The vac pump to do a/c work is ultra money, also you can't evac the system and disconnect it leaving it open to air because you can't have air in the system or the dryer is junk....also it is a federal law that you MUST be licensed to touch the ac system and evacuate it even if it's r134......so no go on the diy
 
I believe you can get a basic vacuum pump good enough for automotive work for around $130 (or less). There was a thread in the Tools section about it.

This can definatly be a DIY job. When I did the compressor on our van, I had a shop evac the system before removal, and then pull a vacuum on it once I had it all back together. I replaced nothing but the compressor (with a used one) and the system cools wonderfully.

All told the shop labor came to around $80, much cheaper than having them do everything. Next time I need to do something like this though, I'll probably just have them pull the refrigerant out, and purchase a vac pump so I can do the second pull myself.

Here's a link to the pump thread:

http://www.bobistheoilguy.com/forums/ubbthreads.php?ubb=showflat&Number=1911173#Post1911173


I used to be a little intimidated by A/C work, but no more. It's really not very hard to do properly.
 
Originally Posted By: Cause4Alarm
The vac pump to do a/c work is ultra money, also you can't evac the system and disconnect it leaving it open to air because you can't have air in the system or the dryer is junk....also it is a federal law that you MUST be licensed to touch the ac system and evacuate it even if it's r134......so no go on the diy
Where did you hear this? If you work at a shop you must be licensed but a DIY does not.
 
A DIYer can pour antifreeze down the local sewer drain.
He can use R134a to power horns at sporting events.

Odd, but true.

Anyway, yes, you can do it yourself. But count on doing more than you presently think! You really should flush the system to lean it out [unless you know there is no particulate matter in it].
Maybe add some oil, as well. It depends on how much is in the compressor.
I'd get a new orifice valve, or clean the present one.
Maybe seals [O rings] to get fresh ones .

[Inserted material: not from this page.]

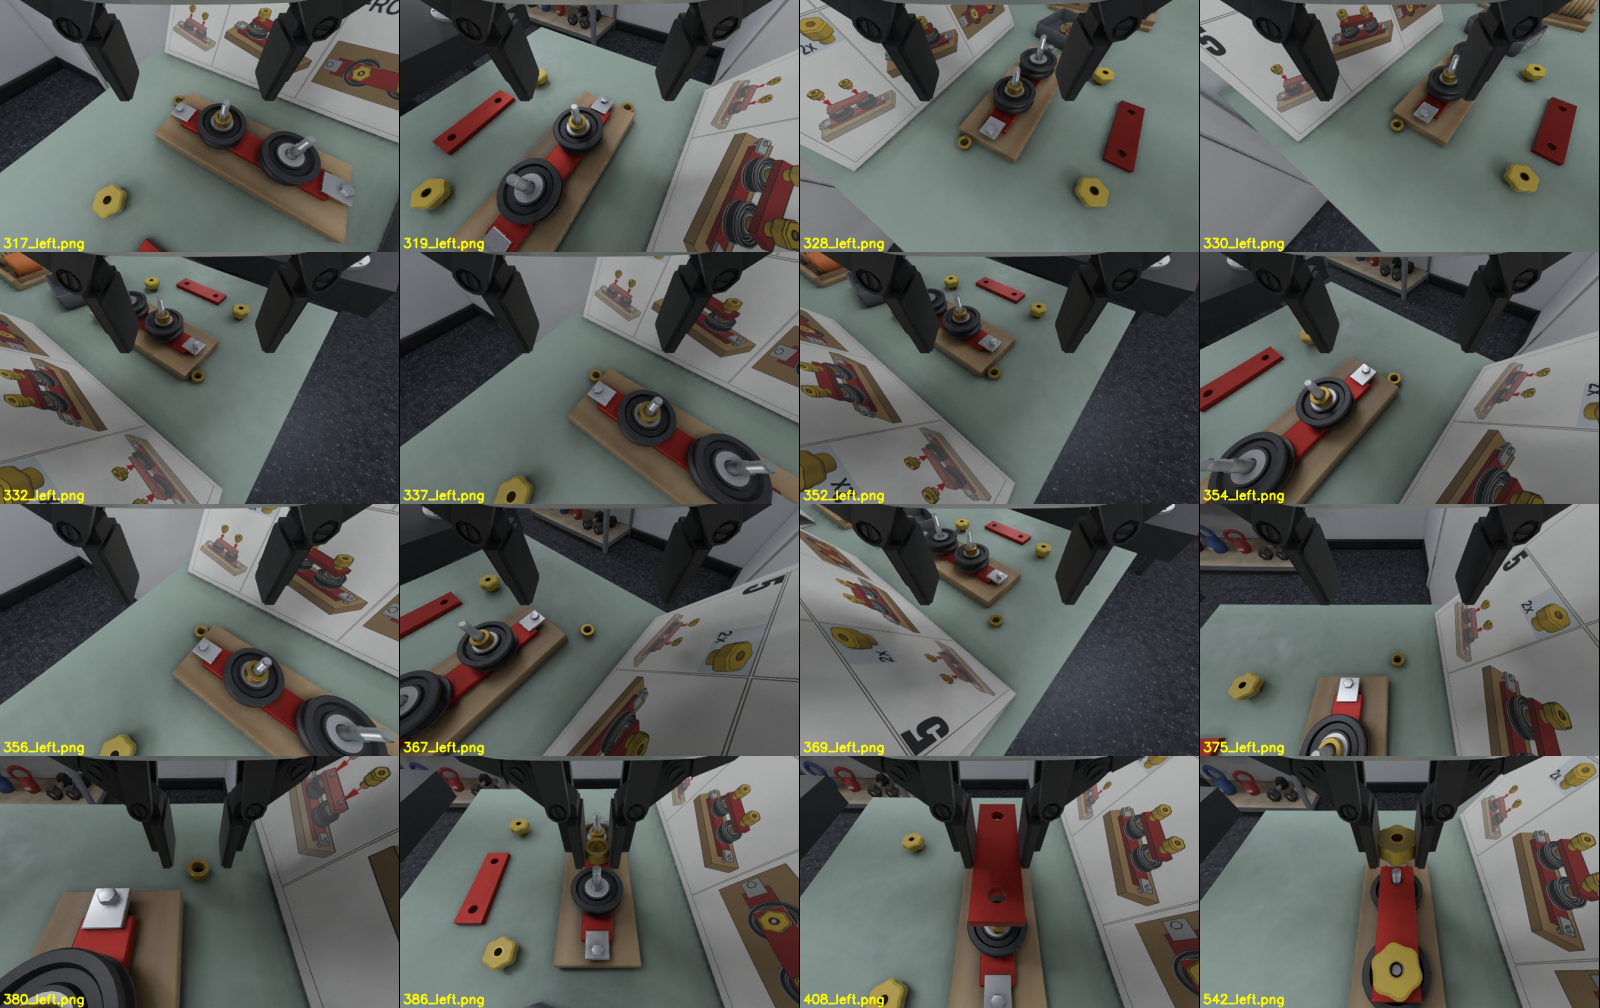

And you can RENT the tools for cheap money.
 
no need to buy a vacuum pump (unless you want to) most auto parts chain will rent them. Also you will need a gauge set (can rent those too). You will also need a can tapper to go with the gauge set.

big +1 on replacing your orifice tube if you have one. It has a fine mesh screen that will build up with derbies from normal compressor wear or a compressor failure.

another +1 on the drier, which is an often over looked item. It is basically a can with desiccant in it. Also it serves as a collection area for any refrigerant that is still liquid so the compressor doesn't hydrolock.

don't forget some oil if it is stock r134a it will be a PAG oil in one of the 3 weights 50, 100, or 150. usually compressors have around 2 fl oz. and depending on the size of drier around 2 or 3 fl oz.

I would also get a oring kit and any connection you undo gets new ones.
 
you have to know how to get the right balance of refrigerant in the system too. I replaced a compressor and had a friend use his vacuum pump and put in the right amount of refrigerant. Too much or too little and it won't cool as well. If you know what you are doing and take your time, you can probably get the system working better than the average tech.
 
Originally Posted By: Burt
you have to know how to get the right balance of refrigerant in the system too. I replaced a compressor and had a friend use his vacuum pump and put in the right amount of refrigerant. Too much or too little and it won't cool as well. If you know what you are doing and take your time, you can probably get the system working better than the average tech.


+1 Forgot to mention another great tool is a thermometer to stick in the A/C vent. This helps when trying to fine tune it.
 
First pull out the orifice tube. If it has metal shavings on it, you need to flush out (or replace) the evaporator and all the lines, and REPLACE the condenser, accumulator/drier, and orifice tube in addition to the compressor. If you don't do that, you'll destroy the new compressor and you'll be right back at square one. Usually when these compressors go, they basically grind themselves up inside and spew metal shavings and junk throughout the whole system, so flushing out/replacing everything is necessary.

If you want to save some money, you should be able to find a good, low mileage compressor from a junkyard. Ford used those compressors in a LOT of different vehicles, including a lot of newer models. I got one with only 49k miles on it for about $80 including shipping off eBay.
 
There are kits on ebay. I bought one for my Sable Duratec. Compressor with clutch etc.Harbor freight sells both a vacuum pump and a set of gauges inexpensively.
 
Originally Posted By: exranger06
First pull out the orifice tube. If it has metal shavings on it, you need to flush out (or replace) the evaporator and all the lines, and REPLACE the condenser, accumulator/drier, and orifice tube in addition to the compressor. If you don't do that, you'll destroy the new compressor and you'll be right back at square one. Usually when these compressors go, they basically grind themselves up inside and spew metal shavings and junk throughout the whole system, so flushing out/replacing everything is necessary.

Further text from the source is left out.